Compared with classification of convolutional neural network of a conventional technology, the hierarchical system for detecting object with parallel architecture and the hierarchical method thereof of the present invention can at least save four-fifths of recognition time. The classification of convolutional neural network of the conventional technology uses simple neural network of the first layer to determine the correctness of obstacle images. Then, the second layer is used to verify whether the results of the first layer are correct. However, when the classification of convolutional neural network of the conventional technology is used, the whole image characteristics have to be retrieved. Since the operation amount is quite large, it costs a lot of time retrieving the whole image characteristics. The present invention replaces analysis of the first layer with the parallel architecture classification, so as to save more time.

Continuing from the abovementioned paragraph, the present invention only occupies one-tenths of processing time of an obstacle recognition using HOG and parallel SVM. Compared with the obstacle recognition, the present invention greatly improves the precision of a cropping frame. For example, under a strict recognition condition, the conventional obstacle recognition may omit to crop a pedestrian to cause a serious error in recognizing the pedestrian. Alternatively, in order to avoid omitting to recognize the pedestrian, a recognition condition is relaxed. Under a loose recognition condition, the conventional obstacle recognition may generate too many cropping frames to surround the pedestrian, thereby causing an error in recognizing the pedestrian and problems with performing an autonomous driving assistant system or a collision avoidance system. For example, a practical distance between a vehicle and a pedestrian cannot be effectively calculated, so as to affect the safety of a driver and pedestrians. The hierarchical system for detecting object with parallel architecture and the hierarchical method thereof of the present invention not only decreases determination time but also achieves precise determination.

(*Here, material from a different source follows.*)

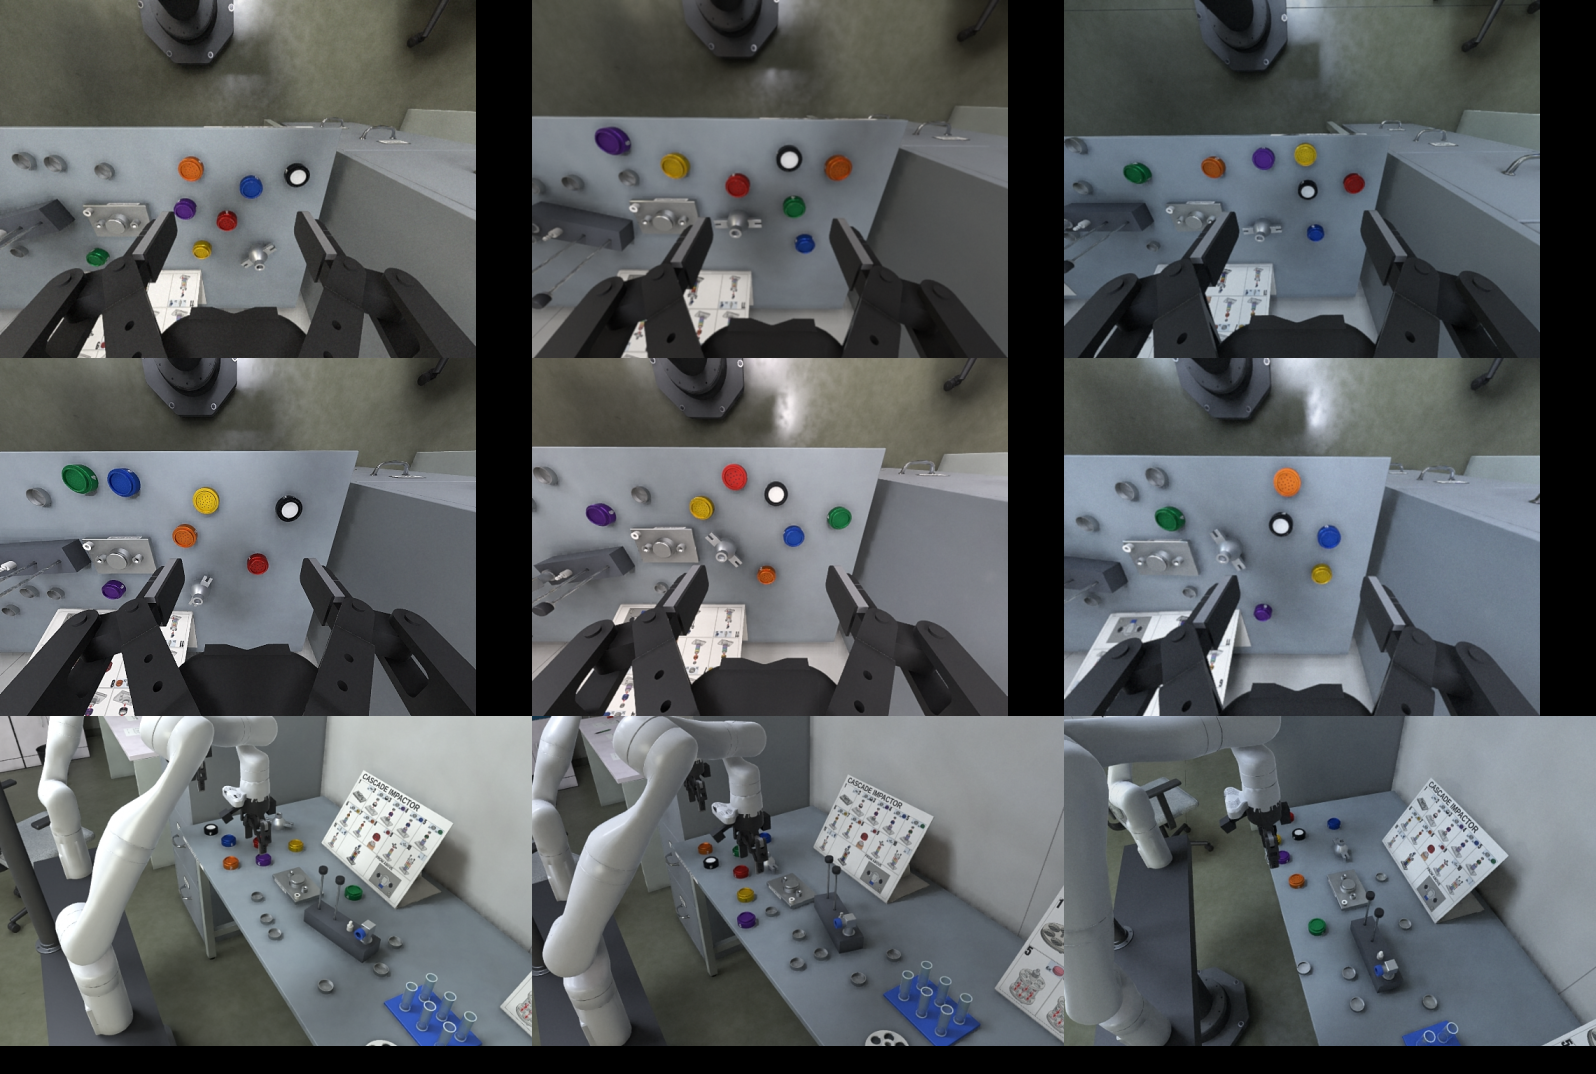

Thus, an autonomous driving assistant system or a parking collision avoidance system can exactly control a vehicle to ensure safety of the driver and pedestrians.

However, pedestrians are recognized in the foregoing embodiment, but the present invention is not limited thereto. The user himself can decide to use convolutional neural network to recognize what kinds of obstacles and set parameters thereof, thereby using an autonomous driving assistant system or a collision avoidance system to set obstacles recognized. After the obstacle used as an object is found, convolutional neural network is used to determine the characteristic values of cropping frames surrounding the object, thereby finding the correct cropping frame. As a result, the autonomous driving assistant system or collision avoidance system can effectively control a distance between the vehicle and the obstacle, decrease recognition and increase response time of the user.